Eskisi gibi sadece petrole göz diken ve ''bir damla kan, bir damla petrol'' diyen bir dünyanın kalmadığını, artık yenilenebilir enerji kavramının ortaya çıktığını, bu kaynakların küresel ısınmaya karşı tek çare olduğunu belirten Aksoy, Türkiye'nin de fosil kaynaklardan enerji üretiminden ya kurtulması ya da bunları asgari seviyeye indirmesi gerektiğini söyledi. Aksoy, özellikle doğalgazdan elektrik üretiminin yüzde 20'lere kadar düşürülmesi gerektiğini belirterek, ''Hükümet, strateji belgesinde bu hedefi gözönüne almıştır. 2023'te doğalgazın elektrikteki payının yüzde 20'ye düşmesi demek, yenilenebilir enerjide gelişmelerin olması demektir. Bu, hem hava kirliliğini önlenmesi açısından hem de ekonomik açıdan büyük katkı sağlayacak'' dedi.

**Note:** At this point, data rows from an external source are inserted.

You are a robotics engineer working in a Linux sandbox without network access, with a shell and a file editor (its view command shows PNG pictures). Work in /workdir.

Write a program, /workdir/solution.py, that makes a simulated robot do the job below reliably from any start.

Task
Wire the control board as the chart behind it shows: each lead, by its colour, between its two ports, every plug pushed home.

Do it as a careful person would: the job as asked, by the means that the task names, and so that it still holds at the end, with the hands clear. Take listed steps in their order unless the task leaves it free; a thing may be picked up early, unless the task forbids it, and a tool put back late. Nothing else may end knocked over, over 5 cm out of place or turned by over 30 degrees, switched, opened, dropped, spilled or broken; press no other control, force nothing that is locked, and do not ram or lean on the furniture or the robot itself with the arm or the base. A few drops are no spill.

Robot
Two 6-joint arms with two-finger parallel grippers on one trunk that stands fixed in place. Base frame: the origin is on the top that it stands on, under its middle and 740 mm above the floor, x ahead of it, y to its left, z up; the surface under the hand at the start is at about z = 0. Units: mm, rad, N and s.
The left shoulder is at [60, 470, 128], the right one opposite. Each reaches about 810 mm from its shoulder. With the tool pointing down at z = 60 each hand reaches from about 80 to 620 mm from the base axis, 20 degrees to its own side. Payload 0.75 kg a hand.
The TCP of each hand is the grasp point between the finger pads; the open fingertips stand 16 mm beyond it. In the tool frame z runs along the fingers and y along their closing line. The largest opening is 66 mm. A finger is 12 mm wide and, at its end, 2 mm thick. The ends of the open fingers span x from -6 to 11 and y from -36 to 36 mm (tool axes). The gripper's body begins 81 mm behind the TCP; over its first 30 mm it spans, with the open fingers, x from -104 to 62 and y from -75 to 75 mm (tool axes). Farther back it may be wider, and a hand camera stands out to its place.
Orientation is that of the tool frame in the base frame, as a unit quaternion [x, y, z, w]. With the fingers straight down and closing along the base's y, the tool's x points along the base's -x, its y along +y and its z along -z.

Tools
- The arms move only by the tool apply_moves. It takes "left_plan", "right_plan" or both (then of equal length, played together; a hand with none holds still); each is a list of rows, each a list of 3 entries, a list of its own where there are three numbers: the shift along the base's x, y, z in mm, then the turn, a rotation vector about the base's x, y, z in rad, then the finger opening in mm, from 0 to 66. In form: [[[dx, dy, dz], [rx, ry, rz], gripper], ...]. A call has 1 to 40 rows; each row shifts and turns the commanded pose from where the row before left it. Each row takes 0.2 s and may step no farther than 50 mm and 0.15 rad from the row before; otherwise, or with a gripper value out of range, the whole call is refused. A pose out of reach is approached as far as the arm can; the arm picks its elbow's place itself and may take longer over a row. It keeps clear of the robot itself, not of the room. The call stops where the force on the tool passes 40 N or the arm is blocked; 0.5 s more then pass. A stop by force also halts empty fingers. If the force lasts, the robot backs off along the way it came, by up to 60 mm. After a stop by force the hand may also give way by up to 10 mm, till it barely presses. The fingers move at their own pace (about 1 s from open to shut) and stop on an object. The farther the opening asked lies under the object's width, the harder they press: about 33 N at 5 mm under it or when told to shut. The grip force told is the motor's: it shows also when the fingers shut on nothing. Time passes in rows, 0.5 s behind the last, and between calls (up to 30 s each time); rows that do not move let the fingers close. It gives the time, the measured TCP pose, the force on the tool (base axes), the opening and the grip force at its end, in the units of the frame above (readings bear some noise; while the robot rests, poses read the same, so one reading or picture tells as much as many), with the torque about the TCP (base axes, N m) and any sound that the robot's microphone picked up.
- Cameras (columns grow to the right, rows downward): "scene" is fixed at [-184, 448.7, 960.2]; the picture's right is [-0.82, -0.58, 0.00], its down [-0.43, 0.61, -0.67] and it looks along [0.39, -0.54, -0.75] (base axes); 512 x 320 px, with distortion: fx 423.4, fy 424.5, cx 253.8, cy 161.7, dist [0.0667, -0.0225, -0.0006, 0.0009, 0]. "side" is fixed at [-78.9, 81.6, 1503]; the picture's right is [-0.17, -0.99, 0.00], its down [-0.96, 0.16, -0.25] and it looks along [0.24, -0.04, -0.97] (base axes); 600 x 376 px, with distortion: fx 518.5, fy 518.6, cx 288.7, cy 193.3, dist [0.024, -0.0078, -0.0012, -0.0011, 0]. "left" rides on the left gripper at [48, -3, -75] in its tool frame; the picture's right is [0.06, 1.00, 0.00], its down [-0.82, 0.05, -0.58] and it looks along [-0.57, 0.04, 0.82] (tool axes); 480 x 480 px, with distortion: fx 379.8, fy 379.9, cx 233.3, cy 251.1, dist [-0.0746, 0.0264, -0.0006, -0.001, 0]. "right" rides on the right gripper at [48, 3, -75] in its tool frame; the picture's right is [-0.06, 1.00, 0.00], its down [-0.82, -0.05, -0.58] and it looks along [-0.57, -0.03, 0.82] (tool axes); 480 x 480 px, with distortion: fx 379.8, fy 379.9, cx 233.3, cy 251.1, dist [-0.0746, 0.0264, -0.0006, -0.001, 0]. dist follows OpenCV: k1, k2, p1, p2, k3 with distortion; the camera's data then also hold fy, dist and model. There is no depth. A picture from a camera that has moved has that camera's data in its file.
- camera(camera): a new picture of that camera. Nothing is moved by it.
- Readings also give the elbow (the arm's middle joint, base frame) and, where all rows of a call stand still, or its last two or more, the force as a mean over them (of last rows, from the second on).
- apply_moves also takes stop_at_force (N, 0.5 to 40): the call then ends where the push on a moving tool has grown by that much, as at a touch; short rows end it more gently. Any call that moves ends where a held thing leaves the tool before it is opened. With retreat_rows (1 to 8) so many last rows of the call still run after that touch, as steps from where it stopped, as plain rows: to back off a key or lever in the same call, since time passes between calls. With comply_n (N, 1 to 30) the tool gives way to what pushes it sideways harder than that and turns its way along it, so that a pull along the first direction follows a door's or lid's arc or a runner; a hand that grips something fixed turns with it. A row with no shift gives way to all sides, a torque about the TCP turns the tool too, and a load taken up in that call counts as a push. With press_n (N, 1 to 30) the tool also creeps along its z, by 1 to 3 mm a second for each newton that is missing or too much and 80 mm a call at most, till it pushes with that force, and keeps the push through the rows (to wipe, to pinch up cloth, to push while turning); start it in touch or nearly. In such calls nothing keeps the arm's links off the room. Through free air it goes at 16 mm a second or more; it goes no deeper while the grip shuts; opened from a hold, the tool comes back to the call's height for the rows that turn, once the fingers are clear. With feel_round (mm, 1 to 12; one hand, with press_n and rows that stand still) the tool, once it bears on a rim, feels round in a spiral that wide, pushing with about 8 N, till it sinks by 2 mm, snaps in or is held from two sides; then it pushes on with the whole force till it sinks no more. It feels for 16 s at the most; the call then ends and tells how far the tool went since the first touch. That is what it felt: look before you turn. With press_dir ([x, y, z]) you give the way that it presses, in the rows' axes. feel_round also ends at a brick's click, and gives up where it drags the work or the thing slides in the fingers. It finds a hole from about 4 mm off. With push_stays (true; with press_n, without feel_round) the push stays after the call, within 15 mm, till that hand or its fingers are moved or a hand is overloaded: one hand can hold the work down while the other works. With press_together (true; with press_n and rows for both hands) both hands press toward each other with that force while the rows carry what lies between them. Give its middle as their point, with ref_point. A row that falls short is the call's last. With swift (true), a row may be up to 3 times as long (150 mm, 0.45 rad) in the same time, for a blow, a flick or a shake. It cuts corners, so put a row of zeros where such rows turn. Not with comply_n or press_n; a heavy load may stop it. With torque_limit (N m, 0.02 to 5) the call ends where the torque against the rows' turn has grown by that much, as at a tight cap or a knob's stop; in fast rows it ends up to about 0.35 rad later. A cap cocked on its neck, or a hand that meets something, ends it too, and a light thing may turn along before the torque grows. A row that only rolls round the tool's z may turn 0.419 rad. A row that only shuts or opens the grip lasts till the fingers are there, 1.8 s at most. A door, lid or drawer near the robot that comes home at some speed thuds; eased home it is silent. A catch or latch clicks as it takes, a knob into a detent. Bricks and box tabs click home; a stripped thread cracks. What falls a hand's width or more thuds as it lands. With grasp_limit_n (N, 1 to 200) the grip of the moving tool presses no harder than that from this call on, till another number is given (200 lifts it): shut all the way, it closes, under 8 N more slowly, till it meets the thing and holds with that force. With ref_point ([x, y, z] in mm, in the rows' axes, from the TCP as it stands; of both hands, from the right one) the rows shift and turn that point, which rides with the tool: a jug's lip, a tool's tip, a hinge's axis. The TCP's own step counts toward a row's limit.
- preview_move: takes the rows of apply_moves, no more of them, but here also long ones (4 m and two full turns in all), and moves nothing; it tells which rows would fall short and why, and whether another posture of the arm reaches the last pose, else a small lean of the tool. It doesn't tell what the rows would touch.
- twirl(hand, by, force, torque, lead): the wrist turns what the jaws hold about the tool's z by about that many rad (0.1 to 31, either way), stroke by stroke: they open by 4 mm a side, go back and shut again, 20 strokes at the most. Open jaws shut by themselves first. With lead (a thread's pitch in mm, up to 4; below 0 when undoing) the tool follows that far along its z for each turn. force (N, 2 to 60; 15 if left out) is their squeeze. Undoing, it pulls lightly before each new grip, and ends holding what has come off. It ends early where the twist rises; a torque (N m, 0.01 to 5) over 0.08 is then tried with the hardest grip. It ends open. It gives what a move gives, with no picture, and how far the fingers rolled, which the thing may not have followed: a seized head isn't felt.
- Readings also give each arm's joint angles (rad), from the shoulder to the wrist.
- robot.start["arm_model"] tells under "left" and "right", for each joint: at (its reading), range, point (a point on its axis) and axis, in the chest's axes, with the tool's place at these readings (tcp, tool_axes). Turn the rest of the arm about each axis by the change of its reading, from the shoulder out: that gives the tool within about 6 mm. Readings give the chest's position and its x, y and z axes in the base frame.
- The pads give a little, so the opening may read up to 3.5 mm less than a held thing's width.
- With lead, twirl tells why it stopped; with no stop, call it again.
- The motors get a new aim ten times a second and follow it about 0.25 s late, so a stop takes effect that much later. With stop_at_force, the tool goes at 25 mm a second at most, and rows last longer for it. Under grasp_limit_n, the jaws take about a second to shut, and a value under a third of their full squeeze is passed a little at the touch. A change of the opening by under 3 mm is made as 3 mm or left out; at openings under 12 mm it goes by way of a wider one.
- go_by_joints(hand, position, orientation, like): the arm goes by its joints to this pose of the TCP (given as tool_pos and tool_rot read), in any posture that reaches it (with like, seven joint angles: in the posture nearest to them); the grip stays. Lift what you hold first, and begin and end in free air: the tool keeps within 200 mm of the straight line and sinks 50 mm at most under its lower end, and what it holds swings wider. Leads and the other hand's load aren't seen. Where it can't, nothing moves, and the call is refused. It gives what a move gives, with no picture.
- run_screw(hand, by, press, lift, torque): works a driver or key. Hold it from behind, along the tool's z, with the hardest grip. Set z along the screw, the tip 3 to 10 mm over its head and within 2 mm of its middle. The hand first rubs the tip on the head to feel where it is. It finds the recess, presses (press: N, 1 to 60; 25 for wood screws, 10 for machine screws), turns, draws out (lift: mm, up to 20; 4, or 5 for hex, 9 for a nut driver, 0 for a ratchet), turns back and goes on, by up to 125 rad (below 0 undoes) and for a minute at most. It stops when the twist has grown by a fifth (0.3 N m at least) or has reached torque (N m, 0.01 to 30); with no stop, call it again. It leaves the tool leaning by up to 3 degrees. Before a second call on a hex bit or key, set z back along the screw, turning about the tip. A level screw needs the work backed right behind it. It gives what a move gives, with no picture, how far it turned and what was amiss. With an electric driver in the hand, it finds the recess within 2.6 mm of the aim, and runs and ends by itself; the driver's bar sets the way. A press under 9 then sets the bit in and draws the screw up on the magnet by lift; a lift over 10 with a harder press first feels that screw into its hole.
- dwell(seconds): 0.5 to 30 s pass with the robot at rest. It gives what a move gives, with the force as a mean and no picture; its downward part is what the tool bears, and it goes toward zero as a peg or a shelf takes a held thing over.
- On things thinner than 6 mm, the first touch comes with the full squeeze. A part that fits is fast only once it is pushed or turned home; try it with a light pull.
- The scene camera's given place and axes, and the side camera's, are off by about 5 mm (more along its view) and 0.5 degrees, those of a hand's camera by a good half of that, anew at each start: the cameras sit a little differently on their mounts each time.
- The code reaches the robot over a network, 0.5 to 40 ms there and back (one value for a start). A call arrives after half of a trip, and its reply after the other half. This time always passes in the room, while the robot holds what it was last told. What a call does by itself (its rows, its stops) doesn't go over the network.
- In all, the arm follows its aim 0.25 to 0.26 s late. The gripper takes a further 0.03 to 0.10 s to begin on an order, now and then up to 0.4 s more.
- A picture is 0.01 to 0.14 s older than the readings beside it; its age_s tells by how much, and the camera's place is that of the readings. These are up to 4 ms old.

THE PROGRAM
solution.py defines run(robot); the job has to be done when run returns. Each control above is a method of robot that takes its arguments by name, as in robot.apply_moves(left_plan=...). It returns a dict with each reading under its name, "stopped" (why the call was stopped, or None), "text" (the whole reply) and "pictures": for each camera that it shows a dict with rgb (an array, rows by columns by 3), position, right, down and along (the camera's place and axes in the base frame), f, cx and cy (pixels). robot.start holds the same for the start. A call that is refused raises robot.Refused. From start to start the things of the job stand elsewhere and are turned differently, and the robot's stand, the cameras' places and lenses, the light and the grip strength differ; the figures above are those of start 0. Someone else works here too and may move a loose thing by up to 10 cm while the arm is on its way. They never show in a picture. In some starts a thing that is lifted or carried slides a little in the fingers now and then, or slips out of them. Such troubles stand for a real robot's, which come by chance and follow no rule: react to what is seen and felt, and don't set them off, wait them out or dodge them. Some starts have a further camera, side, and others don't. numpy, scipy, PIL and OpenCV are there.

Aksoy, fosil kaynaklardan enerji üretimi asgariye indirilerek, yenilenebilir enerjiye yönelinmesiyle fiyatların düşeceğini, enerjide dışa bağımlılık azalacağını kaydetti.

ABD, İspanya, Almanya, Çin ve Japonya'nın yenilenebilir enerji kaynaklarından ileri derecede yararlandığını ifade eden Aksoy, ''Dünyada şu anda 240 bin megavatlık yenilenebilir enerji yatırımı var. Türkiye'nin toplam kapasitesi 40 bin megavat. Yapılan bir hesaplamaya göre, 2050 yılında, dünyanın kullandığı tüm enerji miktarının yüzde 70'i, yenilenebilir enerjiden olacak. Bu yasayı, gelişmelerin dışında kalmamamız için çok önemli bir adım olarak görüyorum'' dedi.

-''ARABA KULLANMANIN DA RİSKİ VAR...''

Nükleer enerjiye yönelik eleştirilerin hatırlatılması üzerine de Aksoy, Enerji Strateji Belgesinde en geç 2020 yılına kadar Türkiye'deki enerji üretiminin yüzde 5'inin nükleer enerjiden yapılmasının hedeflendiğini, aslında bu oranın yüzde 10 olması gerektiğini söyledi. Mersin'de nükleer santral kurulmasının yeterli olmayacağını ifade eden Aksoy, ''Sinop'ta da şu an yeri hazır olan sahada nükleer santral yapmak gerekecek'' diye konuştu.

Aksoy, nükleer enerjiyi, çevreyi kirletmeyen, kumanda edilebilen risk türü diye niteleyerek, ''araba kullanmanın da bir riski olduğunu, ancak o risk kumanda edildiği sürece arabaya binmekten vazgeçilmediğini'' belirtti.

Dünyada 450'ye yakın nükleer santral, 2 bine yakın yüzergezer santral olduğunu anlatan Aksoy, ''Bunlar, nükleer denizaltılar, nükleer uçak gemileri. Bizim, 6 mil açığımızda, kara sularımızından sonra başlayan sularda nükleer denizaltıları olabilir, uçak gemileri olabilir. Risk varsa, onlarda da risk var. Nükleer enerjiden elektrik üretmek demek sınıf atlamaktır'' şeklinde konuştu.